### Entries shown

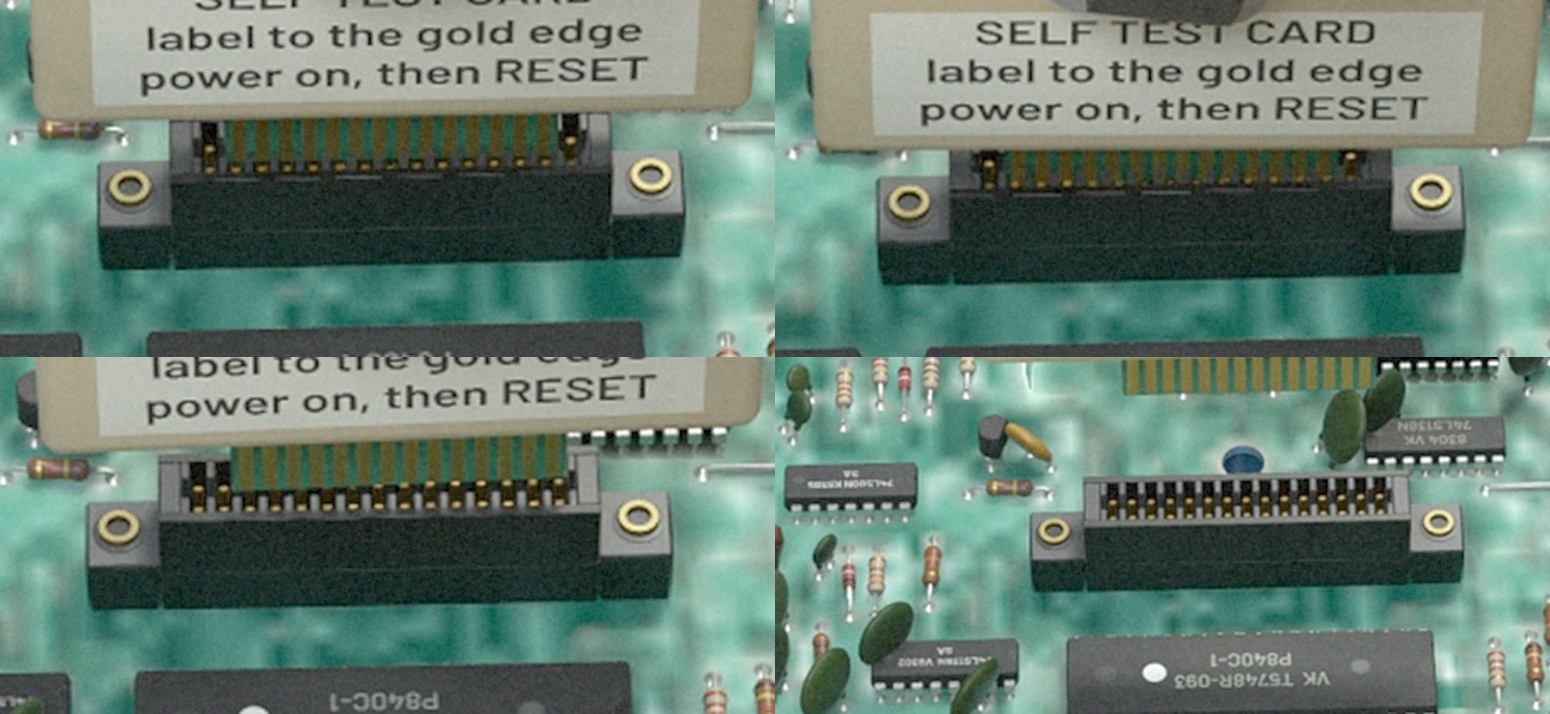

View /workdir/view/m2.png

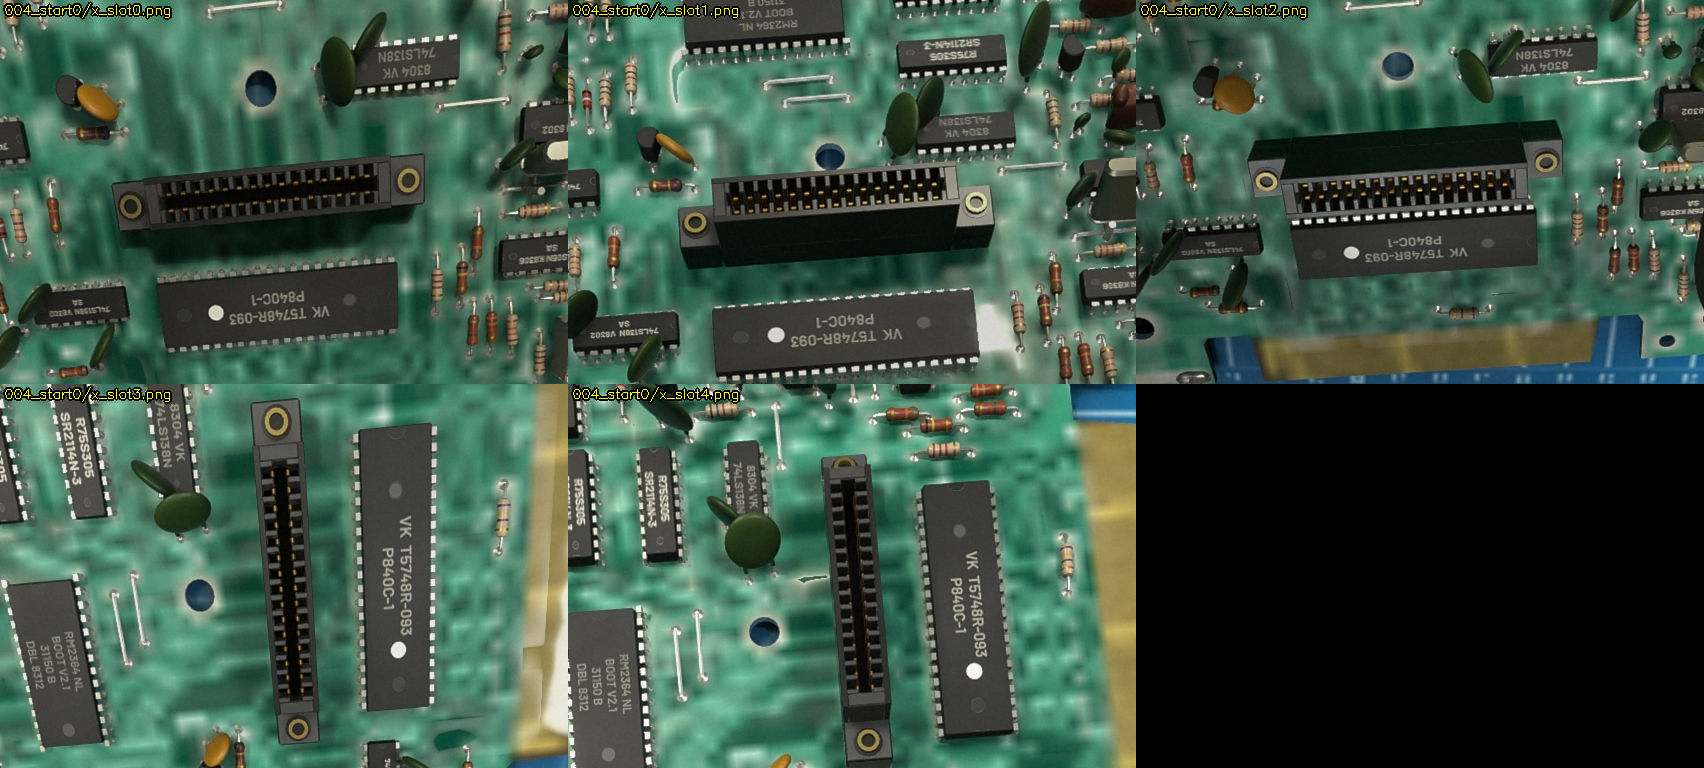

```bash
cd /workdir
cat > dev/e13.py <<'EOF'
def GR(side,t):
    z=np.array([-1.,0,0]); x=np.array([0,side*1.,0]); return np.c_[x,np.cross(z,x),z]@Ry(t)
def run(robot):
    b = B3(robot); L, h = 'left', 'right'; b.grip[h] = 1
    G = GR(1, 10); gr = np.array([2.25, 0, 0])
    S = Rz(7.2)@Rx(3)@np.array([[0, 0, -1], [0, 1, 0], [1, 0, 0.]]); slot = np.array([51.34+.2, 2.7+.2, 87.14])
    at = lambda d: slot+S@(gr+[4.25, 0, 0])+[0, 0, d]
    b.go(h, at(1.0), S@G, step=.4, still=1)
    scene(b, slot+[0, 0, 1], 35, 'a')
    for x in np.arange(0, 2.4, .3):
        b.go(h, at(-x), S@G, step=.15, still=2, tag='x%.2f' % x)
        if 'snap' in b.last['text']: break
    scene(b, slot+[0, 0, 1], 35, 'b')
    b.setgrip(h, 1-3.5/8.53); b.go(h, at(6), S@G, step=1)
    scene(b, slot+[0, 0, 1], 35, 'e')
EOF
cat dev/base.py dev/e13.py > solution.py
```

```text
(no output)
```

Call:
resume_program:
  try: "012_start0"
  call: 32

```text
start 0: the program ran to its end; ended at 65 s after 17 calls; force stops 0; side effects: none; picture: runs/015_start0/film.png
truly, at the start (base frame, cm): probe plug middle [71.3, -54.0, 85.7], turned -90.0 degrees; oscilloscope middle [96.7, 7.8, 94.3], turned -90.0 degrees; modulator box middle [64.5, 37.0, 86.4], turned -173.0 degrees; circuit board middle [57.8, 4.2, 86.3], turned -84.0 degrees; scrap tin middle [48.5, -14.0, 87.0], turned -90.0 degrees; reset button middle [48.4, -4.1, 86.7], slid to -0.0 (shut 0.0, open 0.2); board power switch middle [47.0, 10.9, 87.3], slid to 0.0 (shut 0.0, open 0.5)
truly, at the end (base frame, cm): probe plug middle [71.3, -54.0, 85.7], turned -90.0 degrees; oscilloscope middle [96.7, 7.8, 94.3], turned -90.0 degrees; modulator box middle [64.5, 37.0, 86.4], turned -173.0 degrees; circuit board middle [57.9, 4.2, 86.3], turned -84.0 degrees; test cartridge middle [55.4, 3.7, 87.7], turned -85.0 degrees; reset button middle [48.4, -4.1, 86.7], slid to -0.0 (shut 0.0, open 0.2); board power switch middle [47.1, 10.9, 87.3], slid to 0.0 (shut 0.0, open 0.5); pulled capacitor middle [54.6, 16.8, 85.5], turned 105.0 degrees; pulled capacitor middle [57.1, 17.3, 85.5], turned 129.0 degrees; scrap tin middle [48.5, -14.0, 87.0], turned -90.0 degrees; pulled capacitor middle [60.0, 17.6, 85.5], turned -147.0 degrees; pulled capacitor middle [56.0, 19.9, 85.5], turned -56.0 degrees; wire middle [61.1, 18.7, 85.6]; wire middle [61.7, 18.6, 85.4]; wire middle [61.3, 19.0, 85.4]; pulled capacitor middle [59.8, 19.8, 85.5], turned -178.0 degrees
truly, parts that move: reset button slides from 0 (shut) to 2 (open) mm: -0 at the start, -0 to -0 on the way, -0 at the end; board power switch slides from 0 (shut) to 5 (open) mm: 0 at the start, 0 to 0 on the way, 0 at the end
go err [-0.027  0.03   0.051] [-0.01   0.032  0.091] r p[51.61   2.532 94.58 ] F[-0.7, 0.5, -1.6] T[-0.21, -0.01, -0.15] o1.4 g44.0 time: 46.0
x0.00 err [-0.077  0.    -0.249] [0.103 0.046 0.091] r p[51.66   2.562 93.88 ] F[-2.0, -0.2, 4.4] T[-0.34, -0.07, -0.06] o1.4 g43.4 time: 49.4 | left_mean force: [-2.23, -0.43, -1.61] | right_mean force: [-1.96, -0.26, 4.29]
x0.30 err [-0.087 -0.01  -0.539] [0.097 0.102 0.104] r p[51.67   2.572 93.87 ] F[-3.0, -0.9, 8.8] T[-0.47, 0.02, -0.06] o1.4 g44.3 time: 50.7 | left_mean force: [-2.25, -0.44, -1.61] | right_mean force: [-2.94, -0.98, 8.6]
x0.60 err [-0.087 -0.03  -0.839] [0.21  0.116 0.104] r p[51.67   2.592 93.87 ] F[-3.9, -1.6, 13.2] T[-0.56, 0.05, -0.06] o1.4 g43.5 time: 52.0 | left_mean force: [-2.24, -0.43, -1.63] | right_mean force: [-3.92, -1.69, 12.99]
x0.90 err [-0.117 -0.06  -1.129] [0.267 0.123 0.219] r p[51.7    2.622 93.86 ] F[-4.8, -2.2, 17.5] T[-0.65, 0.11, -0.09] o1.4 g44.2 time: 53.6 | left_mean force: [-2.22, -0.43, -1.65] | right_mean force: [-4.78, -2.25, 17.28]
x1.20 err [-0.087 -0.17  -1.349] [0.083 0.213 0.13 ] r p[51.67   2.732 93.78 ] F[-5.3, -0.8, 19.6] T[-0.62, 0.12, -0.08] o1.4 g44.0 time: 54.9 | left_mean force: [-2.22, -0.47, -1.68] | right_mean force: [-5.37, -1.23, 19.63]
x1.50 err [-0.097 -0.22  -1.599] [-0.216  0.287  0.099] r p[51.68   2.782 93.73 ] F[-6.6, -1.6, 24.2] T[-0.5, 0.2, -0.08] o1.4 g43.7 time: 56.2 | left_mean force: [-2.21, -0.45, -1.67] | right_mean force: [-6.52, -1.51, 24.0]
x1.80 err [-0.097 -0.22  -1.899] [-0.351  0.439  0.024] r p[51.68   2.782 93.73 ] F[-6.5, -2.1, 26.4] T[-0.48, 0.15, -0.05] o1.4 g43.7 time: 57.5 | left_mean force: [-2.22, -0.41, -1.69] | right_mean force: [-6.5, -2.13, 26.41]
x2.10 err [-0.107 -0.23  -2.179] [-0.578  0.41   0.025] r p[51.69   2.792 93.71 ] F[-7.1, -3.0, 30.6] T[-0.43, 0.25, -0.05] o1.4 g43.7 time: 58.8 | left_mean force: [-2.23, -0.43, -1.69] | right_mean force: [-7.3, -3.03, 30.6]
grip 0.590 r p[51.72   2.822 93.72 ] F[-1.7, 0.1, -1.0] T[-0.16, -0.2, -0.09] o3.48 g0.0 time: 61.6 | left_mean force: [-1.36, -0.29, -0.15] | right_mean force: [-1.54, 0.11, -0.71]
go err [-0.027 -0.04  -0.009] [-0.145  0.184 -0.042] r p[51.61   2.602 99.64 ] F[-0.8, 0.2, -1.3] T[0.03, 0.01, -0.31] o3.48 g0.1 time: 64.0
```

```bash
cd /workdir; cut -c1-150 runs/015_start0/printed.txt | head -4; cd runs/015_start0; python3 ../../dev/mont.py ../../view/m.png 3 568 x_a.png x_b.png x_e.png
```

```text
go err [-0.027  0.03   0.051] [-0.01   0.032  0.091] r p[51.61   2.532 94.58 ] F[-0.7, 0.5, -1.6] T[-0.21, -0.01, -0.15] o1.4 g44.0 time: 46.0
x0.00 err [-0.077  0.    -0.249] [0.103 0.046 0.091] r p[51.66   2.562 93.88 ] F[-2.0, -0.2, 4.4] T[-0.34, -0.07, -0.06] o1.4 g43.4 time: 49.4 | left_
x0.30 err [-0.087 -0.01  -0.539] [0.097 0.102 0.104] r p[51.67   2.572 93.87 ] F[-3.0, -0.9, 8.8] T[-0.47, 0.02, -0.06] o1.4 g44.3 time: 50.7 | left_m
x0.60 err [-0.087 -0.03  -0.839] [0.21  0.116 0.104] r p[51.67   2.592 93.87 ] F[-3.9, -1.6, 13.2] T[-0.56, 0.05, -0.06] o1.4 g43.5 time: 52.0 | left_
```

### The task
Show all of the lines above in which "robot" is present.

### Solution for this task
def run(robot):
    b = B3(robot); L, h = 'left', 'right'; b.grip[h] = 1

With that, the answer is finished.